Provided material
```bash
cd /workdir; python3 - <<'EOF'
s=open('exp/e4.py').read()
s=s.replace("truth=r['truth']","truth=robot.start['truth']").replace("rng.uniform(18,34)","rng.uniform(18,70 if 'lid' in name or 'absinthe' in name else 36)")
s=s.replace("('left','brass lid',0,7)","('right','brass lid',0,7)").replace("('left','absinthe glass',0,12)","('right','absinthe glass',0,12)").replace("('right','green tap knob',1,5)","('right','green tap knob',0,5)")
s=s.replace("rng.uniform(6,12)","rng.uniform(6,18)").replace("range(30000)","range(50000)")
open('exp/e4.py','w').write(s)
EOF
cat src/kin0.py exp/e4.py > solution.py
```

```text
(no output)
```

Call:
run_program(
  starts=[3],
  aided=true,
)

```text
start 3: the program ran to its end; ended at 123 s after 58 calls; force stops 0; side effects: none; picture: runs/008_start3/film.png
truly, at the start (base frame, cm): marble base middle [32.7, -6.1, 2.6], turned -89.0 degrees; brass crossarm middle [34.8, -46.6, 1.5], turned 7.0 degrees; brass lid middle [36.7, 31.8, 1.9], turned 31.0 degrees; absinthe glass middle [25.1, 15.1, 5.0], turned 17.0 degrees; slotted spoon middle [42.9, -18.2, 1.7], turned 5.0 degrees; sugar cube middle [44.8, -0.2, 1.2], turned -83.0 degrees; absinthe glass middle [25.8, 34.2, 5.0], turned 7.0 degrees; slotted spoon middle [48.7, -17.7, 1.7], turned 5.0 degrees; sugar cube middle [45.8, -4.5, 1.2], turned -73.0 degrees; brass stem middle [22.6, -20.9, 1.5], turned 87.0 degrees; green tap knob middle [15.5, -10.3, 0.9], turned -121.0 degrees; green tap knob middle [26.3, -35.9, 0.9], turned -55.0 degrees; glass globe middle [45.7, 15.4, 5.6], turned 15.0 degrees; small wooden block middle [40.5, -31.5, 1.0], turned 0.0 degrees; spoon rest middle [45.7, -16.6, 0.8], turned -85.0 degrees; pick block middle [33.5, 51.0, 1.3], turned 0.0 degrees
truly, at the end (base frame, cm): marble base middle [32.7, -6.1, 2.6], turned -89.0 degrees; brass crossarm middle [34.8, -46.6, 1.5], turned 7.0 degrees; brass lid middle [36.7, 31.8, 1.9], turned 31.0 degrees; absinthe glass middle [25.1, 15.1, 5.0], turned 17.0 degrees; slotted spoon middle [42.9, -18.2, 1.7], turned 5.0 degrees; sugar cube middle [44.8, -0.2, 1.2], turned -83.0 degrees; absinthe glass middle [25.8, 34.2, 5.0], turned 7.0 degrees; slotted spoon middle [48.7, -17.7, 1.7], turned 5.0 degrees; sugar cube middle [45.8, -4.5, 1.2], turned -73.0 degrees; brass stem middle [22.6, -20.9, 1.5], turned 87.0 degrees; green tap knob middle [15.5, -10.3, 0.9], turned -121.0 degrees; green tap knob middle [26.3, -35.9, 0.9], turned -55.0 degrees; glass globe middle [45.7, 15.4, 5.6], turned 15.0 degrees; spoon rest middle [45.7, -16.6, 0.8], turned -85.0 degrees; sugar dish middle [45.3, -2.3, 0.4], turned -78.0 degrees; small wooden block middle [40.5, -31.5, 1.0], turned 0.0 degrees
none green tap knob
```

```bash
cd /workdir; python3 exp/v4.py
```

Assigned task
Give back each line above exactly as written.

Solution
```bash
cd /workdir; python3 - <<'EOF'
s=open('exp/e4.py').read()
s=s.replace("truth=r['truth']","truth=robot.start['truth']").replace("rng.uniform(18,34)","rng.uniform(18,70 if 'lid' in name or 'absinthe' in name else 36)")
s=s.replace("('left','brass lid',0,7)","('right','brass lid',0,7)").replace("('left','absinthe glass',0,12)","('right','absinthe glass',0,12)").replace("('right','green tap knob',1,5)","('right','green tap knob',0,5)")
s=s.replace("rng.uniform(6,12)","rng.uniform(6,18)").replace("range(30000)","range(50000)")
open('exp/e4.py','w').write(s)
EOF
cat src/kin0.py exp/e4.py > solution.py
```

```text
(no output)
```

Call:
run_program(
  starts=[3],
  aided=true,
)

```text
start 3: the program ran to its end; ended at 123 s after 58 calls; force stops 0; side effects: none; picture: runs/008_start3/film.png
truly, at the start (base frame, cm): marble base middle [32.7, -6.1, 2.6], turned -89.0 degrees; brass crossarm middle [34.8, -46.6, 1.5], turned 7.0 degrees; brass lid middle [36.7, 31.8, 1.9], turned 31.0 degrees; absinthe glass middle [25.1, 15.1, 5.0], turned 17.0 degrees; slotted spoon middle [42.9, -18.2, 1.7], turned 5.0 degrees; sugar cube middle [44.8, -0.2, 1.2], turned -83.0 degrees; absinthe glass middle [25.8, 34.2, 5.0], turned 7.0 degrees; slotted spoon middle [48.7, -17.7, 1.7], turned 5.0 degrees; sugar cube middle [45.8, -4.5, 1.2], turned -73.0 degrees; brass stem middle [22.6, -20.9, 1.5], turned 87.0 degrees; green tap knob middle [15.5, -10.3, 0.9], turned -121.0 degrees; green tap knob middle [26.3, -35.9, 0.9], turned -55.0 degrees; glass globe middle [45.7, 15.4, 5.6], turned 15.0 degrees; small wooden block middle [40.5, -31.5, 1.0], turned 0.0 degrees; spoon rest middle [45.7, -16.6, 0.8], turned -85.0 degrees; pick block middle [33.5, 51.0, 1.3], turned 0.0 degrees
truly, at the end (base frame, cm): marble base middle [32.7, -6.1, 2.6], turned -89.0 degrees; brass crossarm middle [34.8, -46.6, 1.5], turned 7.0 degrees; brass lid middle [36.7, 31.8, 1.9], turned 31.0 degrees; absinthe glass middle [25.1, 15.1, 5.0], turned 17.0 degrees; slotted spoon middle [42.9, -18.2, 1.7], turned 5.0 degrees; sugar cube middle [44.8, -0.2, 1.2], turned -83.0 degrees; absinthe glass middle [25.8, 34.2, 5.0], turned 7.0 degrees; slotted spoon middle [48.7, -17.7, 1.7], turned 5.0 degrees; sugar cube middle [45.8, -4.5, 1.2], turned -73.0 degrees; brass stem middle [22.6, -20.9, 1.5], turned 87.0 degrees; green tap knob middle [15.5, -10.3, 0.9], turned -121.0 degrees; green tap knob middle [26.3, -35.9, 0.9], turned -55.0 degrees; glass globe middle [45.7, 15.4, 5.6], turned 15.0 degrees; spoon rest middle [45.7, -16.6, 0.8], turned -85.0 degrees; sugar dish middle [45.3, -2.3, 0.4], turned -78.0 degrees; small wooden block middle [40.5, -31.5, 1.0], turned 0.0 degrees
none green tap knob
```

```bash
cd /workdir; python3 exp/v4.py
```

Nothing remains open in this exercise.